Как ни уговаривал его Ерофеич откушать, пугая матушкиным горем и отчаянием, Авросимов за стол не садился, а старика гнал. Стоял в одиночестве, глядел в окно, как там вечерело, не слыша ни слов, ни прочих звуков. Одна ненадежная мысль сверлила мозг: ах, кабы кто помог! Кабы можно было на кого положиться!.. Вдруг что-то заставило его обернуться.
На пороге стоял незнакомый господин неопределенного возраста. В одной руке держал он узелок, будто освященный кулич, а другою старательно прикрывал дверь.
— Филимонов, — представился он негромко.
Авросимов поклонился.
— Ежели вам нужна моя помощь в известном вам деле, — шепотом сказал человек, — не побрезгуйте.
— В каком таком деле? — спросил наш герой.
— Вы же намерены спасти узника, — очень просто шепнул Филимонов. — Так я могу взять на себя заботы…
— Что за вздор? — крикнул Авросимов.
— Денег я не возьму, — сказал Филимонов, — так, от души. Вы только прикажите…
Сердце нашего героя было готово выскочить наружу. Филимонов стоял уже рядом. Он оказался ростом с Авросимова, только невероятно тощ и черен, и под черными свисающими усами нельзя было разглядеть — улыбка это у него там или гримаса. Однако грустные черные глаза глядели прямо, доверительно, без лукавства.
— Значит, в четверг, к полночи, — спокойно сказал он. — Вы не беспокойтесь. Возок где поставим: у ворот али за стеной, на Неве?
— Сударь, — взмолился наш герой. — Об чем вы толкуете? Какой узник? Как вы можете врываться к честному человеку с таковыми предложениями?
— Да вы не беспокойтесь, — сказал Филимонов. — Я свое дело знаю. Вы, господин Авросимов, можете даже из дому не выходить — мы все сделаем преотлично. Не впервой, сударь.
— Кто это мы?! — крикнул наш герой, отталкивая в грудь наседающего на него Филимонова.

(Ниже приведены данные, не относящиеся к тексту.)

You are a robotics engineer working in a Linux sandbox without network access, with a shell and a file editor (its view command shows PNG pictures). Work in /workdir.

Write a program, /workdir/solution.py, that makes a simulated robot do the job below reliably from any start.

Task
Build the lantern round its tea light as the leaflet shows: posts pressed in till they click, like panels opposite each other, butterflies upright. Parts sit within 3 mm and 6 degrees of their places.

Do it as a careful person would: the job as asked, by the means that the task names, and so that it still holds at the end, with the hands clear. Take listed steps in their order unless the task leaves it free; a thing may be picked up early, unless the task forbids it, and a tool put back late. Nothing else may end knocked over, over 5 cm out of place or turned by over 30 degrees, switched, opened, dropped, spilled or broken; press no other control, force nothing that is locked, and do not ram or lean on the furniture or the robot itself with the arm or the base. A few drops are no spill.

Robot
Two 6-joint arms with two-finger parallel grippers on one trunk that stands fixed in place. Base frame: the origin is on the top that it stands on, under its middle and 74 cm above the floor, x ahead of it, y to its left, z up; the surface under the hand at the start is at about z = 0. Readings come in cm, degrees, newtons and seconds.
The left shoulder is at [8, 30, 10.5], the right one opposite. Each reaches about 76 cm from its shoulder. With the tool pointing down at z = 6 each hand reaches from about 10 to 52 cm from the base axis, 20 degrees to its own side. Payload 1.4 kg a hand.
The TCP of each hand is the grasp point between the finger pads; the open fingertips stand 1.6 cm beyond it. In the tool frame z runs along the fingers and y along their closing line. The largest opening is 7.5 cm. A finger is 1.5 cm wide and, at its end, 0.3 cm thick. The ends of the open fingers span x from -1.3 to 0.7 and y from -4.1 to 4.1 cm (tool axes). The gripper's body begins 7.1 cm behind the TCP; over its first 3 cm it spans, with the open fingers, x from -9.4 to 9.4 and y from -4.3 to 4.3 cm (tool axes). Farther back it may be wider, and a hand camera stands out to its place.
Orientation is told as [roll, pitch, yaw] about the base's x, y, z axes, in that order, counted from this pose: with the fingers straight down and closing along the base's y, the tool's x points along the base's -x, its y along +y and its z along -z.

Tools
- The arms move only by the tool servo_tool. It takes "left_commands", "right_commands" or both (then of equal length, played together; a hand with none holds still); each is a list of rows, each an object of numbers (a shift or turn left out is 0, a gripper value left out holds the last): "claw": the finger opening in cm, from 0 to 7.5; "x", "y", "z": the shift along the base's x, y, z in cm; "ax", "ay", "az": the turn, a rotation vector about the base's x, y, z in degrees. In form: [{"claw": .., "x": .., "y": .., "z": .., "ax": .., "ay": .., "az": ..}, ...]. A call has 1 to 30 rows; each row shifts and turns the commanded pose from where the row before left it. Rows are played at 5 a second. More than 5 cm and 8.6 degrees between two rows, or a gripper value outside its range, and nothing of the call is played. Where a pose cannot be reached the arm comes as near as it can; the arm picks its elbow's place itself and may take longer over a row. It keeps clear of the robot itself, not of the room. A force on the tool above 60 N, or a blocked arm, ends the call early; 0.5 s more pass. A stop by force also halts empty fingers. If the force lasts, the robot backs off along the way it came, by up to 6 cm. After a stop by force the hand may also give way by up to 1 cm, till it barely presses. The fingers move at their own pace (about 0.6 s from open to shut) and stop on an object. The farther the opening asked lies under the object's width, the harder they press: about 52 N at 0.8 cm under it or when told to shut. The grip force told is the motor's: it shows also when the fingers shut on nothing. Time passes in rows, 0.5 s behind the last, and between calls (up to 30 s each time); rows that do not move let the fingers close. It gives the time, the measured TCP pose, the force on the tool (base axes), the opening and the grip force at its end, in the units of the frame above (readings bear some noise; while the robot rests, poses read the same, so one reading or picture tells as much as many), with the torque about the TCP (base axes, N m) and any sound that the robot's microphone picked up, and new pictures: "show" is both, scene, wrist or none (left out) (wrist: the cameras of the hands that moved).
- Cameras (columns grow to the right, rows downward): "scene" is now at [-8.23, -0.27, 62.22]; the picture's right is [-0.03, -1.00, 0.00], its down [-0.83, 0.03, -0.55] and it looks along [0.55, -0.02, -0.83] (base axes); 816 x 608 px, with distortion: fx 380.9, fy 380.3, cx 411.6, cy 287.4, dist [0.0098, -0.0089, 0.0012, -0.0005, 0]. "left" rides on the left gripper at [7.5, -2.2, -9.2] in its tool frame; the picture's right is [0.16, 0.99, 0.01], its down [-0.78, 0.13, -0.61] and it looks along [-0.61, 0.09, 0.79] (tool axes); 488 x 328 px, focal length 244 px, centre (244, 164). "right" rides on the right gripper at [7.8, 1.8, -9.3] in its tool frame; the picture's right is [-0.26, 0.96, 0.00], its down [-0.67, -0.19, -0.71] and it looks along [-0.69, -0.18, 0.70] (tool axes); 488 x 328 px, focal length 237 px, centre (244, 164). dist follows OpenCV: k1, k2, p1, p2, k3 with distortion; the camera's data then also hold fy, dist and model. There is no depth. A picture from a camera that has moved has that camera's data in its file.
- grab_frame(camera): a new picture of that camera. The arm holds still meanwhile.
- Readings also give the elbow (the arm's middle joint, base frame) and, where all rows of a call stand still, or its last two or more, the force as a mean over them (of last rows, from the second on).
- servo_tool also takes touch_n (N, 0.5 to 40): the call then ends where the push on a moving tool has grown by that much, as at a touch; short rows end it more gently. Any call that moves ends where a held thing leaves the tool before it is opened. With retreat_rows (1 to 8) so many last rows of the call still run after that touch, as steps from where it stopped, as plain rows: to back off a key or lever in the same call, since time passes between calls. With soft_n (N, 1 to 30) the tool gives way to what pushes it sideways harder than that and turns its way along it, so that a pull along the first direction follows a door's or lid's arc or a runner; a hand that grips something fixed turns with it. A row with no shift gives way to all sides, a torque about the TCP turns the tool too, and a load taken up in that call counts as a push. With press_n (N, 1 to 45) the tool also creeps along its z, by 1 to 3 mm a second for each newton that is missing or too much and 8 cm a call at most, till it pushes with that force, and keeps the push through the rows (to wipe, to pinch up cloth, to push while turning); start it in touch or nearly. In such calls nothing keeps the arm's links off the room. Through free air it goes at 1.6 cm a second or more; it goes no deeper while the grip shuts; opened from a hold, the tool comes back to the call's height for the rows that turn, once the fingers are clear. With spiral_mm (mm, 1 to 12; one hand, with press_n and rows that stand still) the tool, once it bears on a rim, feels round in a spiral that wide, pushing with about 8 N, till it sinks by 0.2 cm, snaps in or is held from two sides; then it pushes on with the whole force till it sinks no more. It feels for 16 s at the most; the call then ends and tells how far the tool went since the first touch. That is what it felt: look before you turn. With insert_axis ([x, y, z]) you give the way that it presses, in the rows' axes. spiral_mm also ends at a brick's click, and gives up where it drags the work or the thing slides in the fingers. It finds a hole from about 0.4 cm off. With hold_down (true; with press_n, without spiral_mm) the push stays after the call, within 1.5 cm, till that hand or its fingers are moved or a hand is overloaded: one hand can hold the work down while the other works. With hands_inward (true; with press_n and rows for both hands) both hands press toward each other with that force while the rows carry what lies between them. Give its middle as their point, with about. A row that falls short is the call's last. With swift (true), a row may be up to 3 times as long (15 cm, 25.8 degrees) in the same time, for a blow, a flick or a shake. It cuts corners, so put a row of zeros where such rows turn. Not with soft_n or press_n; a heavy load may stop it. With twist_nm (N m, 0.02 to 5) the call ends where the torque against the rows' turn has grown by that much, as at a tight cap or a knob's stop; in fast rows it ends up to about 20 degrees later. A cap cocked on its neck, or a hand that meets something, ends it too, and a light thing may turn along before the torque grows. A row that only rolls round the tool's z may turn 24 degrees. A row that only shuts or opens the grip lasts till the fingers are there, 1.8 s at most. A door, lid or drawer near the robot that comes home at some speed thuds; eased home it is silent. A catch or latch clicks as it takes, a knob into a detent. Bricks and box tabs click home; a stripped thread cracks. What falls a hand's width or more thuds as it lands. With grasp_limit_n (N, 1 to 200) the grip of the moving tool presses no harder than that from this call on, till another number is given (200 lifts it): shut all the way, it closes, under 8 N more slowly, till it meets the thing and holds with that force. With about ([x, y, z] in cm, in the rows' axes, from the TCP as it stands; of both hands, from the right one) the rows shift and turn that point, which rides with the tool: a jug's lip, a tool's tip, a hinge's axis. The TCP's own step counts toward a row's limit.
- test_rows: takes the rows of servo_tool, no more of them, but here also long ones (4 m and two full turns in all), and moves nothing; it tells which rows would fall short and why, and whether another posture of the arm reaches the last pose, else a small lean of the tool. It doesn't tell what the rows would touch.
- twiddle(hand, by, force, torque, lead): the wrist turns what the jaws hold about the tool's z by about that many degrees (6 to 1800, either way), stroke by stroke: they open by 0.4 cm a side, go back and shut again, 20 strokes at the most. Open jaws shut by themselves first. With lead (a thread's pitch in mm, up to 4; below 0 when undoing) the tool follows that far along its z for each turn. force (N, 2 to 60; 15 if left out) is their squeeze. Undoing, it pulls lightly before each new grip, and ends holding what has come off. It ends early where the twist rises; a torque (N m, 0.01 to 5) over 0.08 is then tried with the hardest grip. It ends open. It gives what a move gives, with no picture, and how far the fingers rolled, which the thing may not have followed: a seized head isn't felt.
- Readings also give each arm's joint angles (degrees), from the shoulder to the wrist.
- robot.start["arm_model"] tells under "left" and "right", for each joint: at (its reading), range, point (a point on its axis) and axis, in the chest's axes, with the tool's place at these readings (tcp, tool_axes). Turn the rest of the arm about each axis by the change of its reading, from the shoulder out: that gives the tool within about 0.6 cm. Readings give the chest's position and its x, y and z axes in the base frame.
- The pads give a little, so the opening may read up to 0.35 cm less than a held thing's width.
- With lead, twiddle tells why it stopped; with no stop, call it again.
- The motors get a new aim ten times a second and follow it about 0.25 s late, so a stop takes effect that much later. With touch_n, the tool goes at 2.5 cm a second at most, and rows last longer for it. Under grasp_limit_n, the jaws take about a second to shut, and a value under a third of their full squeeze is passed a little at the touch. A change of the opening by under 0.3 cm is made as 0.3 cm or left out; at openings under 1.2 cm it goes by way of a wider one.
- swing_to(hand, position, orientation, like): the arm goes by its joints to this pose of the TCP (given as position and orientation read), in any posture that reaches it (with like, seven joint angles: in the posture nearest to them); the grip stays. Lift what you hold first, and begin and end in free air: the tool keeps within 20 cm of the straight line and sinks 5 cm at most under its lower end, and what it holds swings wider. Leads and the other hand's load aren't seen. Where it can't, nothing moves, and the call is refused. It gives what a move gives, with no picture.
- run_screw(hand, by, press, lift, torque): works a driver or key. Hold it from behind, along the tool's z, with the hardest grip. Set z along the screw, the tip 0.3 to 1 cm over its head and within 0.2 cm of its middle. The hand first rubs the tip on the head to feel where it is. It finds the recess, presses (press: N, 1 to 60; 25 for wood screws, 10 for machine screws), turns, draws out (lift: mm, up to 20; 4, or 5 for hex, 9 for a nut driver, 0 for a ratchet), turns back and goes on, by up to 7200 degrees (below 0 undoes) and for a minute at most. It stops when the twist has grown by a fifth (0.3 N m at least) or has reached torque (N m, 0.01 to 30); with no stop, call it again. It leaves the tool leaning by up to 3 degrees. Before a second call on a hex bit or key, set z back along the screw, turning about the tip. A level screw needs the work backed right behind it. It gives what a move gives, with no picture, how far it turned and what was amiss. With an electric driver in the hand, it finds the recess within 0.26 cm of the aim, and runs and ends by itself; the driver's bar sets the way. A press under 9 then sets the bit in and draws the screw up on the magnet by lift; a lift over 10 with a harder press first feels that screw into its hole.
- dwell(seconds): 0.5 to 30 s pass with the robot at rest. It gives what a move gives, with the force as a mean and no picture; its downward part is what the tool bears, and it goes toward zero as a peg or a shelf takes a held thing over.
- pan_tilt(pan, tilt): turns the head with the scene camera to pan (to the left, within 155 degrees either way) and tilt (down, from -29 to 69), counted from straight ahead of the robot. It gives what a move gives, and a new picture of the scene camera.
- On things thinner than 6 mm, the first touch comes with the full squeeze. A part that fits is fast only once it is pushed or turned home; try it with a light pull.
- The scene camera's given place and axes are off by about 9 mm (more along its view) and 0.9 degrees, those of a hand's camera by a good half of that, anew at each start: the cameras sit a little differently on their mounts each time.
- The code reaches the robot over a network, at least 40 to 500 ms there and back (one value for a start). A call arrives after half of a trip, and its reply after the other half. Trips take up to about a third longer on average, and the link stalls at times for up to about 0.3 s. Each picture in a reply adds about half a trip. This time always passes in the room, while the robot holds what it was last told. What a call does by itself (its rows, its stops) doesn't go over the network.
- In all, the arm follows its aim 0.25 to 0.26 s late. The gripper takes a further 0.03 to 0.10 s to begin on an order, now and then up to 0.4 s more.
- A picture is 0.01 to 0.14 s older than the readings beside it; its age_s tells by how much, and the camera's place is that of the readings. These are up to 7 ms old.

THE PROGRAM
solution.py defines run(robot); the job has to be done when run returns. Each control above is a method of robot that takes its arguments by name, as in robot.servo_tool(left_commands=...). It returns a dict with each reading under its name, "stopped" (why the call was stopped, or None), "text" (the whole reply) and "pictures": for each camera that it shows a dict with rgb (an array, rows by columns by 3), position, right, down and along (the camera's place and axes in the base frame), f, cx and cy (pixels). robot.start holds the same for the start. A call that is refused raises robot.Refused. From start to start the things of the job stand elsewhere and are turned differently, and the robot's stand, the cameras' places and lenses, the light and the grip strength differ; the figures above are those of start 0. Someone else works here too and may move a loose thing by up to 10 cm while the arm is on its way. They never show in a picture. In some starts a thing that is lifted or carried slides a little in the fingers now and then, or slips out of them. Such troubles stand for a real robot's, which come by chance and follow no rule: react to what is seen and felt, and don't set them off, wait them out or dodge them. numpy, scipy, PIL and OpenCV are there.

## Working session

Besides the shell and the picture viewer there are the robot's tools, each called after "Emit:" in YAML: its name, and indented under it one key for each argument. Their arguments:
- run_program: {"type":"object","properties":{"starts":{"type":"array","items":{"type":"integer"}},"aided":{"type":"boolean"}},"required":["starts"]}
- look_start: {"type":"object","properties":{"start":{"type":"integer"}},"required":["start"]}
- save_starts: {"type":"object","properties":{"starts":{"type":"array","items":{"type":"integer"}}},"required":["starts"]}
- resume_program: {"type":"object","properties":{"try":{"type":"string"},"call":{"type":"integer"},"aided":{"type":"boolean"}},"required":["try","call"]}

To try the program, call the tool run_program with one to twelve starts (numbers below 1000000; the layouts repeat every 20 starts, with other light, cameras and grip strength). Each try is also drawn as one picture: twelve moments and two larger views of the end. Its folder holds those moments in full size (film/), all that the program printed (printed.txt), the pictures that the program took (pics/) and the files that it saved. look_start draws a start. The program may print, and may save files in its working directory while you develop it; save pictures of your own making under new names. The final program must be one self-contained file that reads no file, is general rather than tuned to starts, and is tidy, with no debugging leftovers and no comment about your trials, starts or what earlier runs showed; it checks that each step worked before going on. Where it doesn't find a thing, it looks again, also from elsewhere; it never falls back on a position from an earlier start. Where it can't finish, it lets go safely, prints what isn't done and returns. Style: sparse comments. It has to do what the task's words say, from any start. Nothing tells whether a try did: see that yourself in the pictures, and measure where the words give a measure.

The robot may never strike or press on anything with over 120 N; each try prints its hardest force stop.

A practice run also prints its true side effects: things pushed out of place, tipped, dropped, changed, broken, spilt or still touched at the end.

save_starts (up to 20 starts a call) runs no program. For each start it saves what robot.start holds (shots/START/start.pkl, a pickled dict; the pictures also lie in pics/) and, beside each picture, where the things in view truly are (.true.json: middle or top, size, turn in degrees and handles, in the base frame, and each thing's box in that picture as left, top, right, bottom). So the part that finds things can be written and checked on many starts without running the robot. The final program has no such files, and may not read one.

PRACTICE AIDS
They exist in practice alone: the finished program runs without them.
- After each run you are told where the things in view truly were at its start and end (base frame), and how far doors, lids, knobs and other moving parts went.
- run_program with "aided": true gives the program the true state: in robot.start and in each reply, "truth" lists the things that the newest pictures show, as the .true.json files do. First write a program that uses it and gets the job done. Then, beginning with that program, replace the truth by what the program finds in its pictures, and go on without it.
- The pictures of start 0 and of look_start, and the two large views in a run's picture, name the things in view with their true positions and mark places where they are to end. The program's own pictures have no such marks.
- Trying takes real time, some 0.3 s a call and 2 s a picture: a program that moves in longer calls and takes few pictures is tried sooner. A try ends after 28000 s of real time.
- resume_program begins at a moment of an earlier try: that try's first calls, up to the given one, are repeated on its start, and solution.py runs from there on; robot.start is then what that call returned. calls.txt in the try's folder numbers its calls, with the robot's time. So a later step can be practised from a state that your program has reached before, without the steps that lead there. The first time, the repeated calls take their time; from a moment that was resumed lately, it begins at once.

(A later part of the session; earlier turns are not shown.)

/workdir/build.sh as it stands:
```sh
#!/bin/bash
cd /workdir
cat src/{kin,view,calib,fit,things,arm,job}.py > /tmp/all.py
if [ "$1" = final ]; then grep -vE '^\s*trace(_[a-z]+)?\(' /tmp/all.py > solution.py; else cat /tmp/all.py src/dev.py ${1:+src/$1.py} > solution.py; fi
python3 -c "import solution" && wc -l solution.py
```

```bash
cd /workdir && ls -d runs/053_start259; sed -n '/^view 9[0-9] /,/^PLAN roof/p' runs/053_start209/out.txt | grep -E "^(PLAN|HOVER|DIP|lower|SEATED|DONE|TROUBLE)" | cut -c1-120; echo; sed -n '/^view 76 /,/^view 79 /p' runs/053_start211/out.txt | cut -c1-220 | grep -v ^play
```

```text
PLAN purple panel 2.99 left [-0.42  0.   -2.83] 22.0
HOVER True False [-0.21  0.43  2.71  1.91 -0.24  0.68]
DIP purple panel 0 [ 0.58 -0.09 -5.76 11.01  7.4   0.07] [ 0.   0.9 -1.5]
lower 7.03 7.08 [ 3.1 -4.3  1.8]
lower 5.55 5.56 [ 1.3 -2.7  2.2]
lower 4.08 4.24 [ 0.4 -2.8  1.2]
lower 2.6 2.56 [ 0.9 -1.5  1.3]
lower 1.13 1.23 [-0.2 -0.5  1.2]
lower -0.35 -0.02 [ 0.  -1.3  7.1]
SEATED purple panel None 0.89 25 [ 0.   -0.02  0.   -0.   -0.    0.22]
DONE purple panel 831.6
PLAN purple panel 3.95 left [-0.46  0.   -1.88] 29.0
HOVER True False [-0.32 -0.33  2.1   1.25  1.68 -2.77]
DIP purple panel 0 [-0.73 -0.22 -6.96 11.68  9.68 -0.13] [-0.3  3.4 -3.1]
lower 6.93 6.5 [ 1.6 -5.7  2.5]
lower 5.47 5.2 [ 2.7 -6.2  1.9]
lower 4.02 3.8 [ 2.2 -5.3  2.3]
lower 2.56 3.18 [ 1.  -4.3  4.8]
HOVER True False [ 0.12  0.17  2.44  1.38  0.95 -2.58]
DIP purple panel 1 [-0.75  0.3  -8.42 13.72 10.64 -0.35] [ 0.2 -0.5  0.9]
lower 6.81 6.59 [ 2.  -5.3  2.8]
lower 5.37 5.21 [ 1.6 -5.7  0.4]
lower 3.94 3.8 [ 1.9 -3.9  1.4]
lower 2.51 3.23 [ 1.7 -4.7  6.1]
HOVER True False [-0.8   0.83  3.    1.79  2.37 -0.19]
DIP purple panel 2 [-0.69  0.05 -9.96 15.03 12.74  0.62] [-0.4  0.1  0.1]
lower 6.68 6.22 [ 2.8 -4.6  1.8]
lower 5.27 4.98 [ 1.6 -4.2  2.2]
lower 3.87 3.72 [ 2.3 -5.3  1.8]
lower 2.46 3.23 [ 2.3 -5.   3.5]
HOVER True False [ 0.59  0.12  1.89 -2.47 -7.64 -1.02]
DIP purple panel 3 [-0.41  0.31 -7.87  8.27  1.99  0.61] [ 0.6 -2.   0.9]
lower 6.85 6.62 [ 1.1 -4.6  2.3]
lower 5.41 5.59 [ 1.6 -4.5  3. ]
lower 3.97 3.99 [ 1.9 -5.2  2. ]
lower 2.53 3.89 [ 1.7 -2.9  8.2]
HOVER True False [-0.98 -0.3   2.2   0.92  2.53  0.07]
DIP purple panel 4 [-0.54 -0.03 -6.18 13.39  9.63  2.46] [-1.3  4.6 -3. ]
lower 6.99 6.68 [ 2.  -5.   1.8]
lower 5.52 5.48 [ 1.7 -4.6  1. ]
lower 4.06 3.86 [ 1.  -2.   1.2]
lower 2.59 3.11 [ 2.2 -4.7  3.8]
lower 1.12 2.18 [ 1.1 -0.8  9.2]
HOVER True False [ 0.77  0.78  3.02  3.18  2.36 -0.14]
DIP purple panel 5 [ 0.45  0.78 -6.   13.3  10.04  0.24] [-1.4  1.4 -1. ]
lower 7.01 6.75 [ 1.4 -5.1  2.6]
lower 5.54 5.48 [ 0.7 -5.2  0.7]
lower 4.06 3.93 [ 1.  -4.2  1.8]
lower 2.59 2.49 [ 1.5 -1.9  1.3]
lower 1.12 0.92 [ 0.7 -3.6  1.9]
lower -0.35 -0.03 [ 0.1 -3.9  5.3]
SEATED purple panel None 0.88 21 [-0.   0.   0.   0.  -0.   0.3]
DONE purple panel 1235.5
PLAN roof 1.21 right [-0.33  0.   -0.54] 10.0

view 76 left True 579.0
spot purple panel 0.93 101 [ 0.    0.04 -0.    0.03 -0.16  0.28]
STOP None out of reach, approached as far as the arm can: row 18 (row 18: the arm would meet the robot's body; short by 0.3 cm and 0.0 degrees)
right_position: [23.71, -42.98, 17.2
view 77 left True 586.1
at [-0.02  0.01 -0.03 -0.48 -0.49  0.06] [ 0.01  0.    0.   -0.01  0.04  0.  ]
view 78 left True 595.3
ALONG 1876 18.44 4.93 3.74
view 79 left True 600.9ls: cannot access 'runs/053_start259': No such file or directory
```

— Граждане, — пояснил тот. — Стародубцев, к примеру, Мешков, поручик Гордон… Вы можете не беспокоиться, мы все сделаем и доставим, куда прикажете…
— Какой еще Гордон? Кого доставите?
— Узника-с.
— Да я ничего не хочу! — крикнул Авросимов. — Я никого ни об чем не просил!
— Да мы сами об этом узнали, — сказал Филимонов спокойно. — Все об ваших муках-с знают. Вам и просить не нужно… — и он зашептал в самое ухо нашего героя: — Только уж вы, сударь, Брыкину не доверяйте. Это ни к чему, сударь. У него все не как у людей. Ежели прикажете, так я скажу Семену, чтобы он Брыкина и близко не подпускал, уж он справится. — Вдруг он улыбнулся: — Вы ни о чем не беспокойтесь. Я пойду, а то ведь дело делать — не зерно клевать-с. До свиданьица…
— Погодите! — крикнул Авросимов.
Но Филимонов уже исчез, словно и не было его.
— Вздор какой, — пробормотал наш герой, измученный фантазией. — К черту Филимонова…
— Ты что это бездельников всяких пускаешь? — спросил он у Ерофеича со строгостью.
— Вы лучше покушайте, а я никого не пускаю, — смело ответствовал старик. — Узнает матушка — будет вам на орехи.
— Пошел прочь, — приказал наш герой.
Он попытался вновь сосредоточиться на своих многочисленных заботах, но мысли заработали в другом направлении, и тут же дверь в комнату приоткрылась, и молодой бравый офицер, крепко сбитый, с чарующей улыбкой, танцуя, подскочил к нему.